About 3,500 feet (1,000 meters) below the Pacific Ocean, off the coast of Australia, there lies Zealandia, the lost eight continent that has long fascinated scientists since it was identified in 2017.
Now, researchers from New Zealand were able to map the submerged landmass in impressive detail, offering a more accurate image of the submerged continent than we’ve ever seen.
The researchers from GNS Science mapped the shape and size of the continent in unprecedented detail, making the maps available to everyone on an interactive website. They mapped the bathymetry surrounding Zealandia, the shape and depth of the ocean floor, as well as its tectonic profile, illustrating where the continent falls across the limits of tectonic plates.

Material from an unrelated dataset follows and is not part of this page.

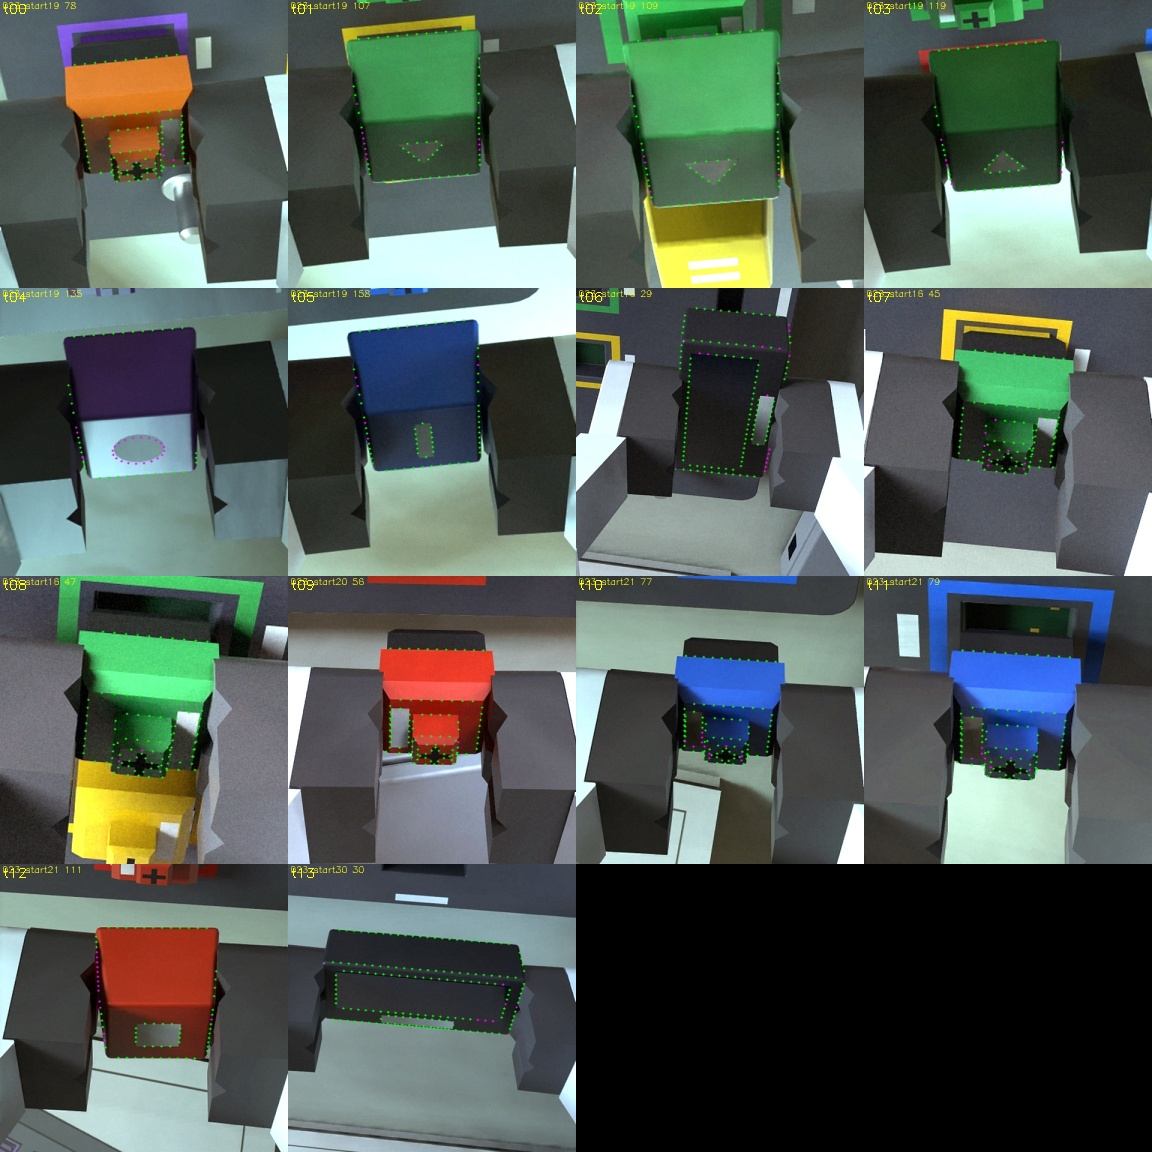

The maps revealed brand new information on how Zealandia formed before it became submerged underwater millions of years ago. The area is has a surface of some two million square miles (five million square kilometers), which is half the size of Australia. But only 6% of it is above sea level, which underpins the north of New Zealand, and the rest is underwater.
“We’ve made these maps to provide an accurate, complete and up-to-date picture of the geology of the New Zealand and southwest Pacific area – better than we have had before,” lead author of the maps, geologist Nick Mortimer, said in a statement. “Their value is that they provide a fresh context in which to explain and understand the setting of New Zealand’s volcanoes, plate boundary and sedimentary basins.”
Mortimer and his team mapped both Zealandia and the submerged continent to raise awareness about it, but also to better understand the continent. The bathymetric map (below) shows how high the continent’s mountains and ridge rise toward the water’s surface. It also shows coastlines, territorial limits, and the names of major undersea features. The map is part of an initiative to map all the ocean floor of the planet by 2030.
A second map done by the team (below) shows the types of crust that make up Zealandia, the age of the crust, and the major faults. The continental crust, which is Earth’s older and thickest crust, can be seen in the map in red, orange, yellow, and brown. Meanwhile, the oceanic crust can be seen in blue. The volcanoes are illustrated with red triangles.
A recently discovered continent
Geophysicist Bruce Luyendyk came up with the moniker Zealandia in 1995. Speaking to Business Insider, he said he didn’t intend to describe a new continent. Instead, the term originally referred to New Zealand and a group of submerged pieces of crust that separated from the ancient supercontinent Gondwana about 85 million years ago.
“The reason I came up with this term is out of convenience,” Luyendyk said. “They’re pieces of the same thing when you look at Gondwana. So I thought, ‘Why do you keep naming this collection of pieces as different things?’”
Gondwana was formed when Earth’s ancient supercontinent, Pangea, split into two fragments. Laurasia was transformed into North America, Asia, and Europe, while Gondwana became Africa, South America, Australia, and Antarctica. But land masses continued to be rearranged afterward, with Zealandia breaking off Gondwana.
Zealandia was classified as a “microcontinent,” as the island of Madagascar, until 2017. But according to Mortimer, it has all the requirements to be classified as a continent. It has defined boundaries, it occupies an area of over one million square kilometers and is elected above the ocean crust.
The new maps offer more evidence Zealandia should be considered the eighth continent, Mortimer added. “If we could pull the plug on the world’s oceans, it would be quite clear that Zealandia stands out,” he told Science News in 2017, adding, “If it wasn’t for the ocean level, long ago we’d have recognized Zealandia for what it was — a continent.”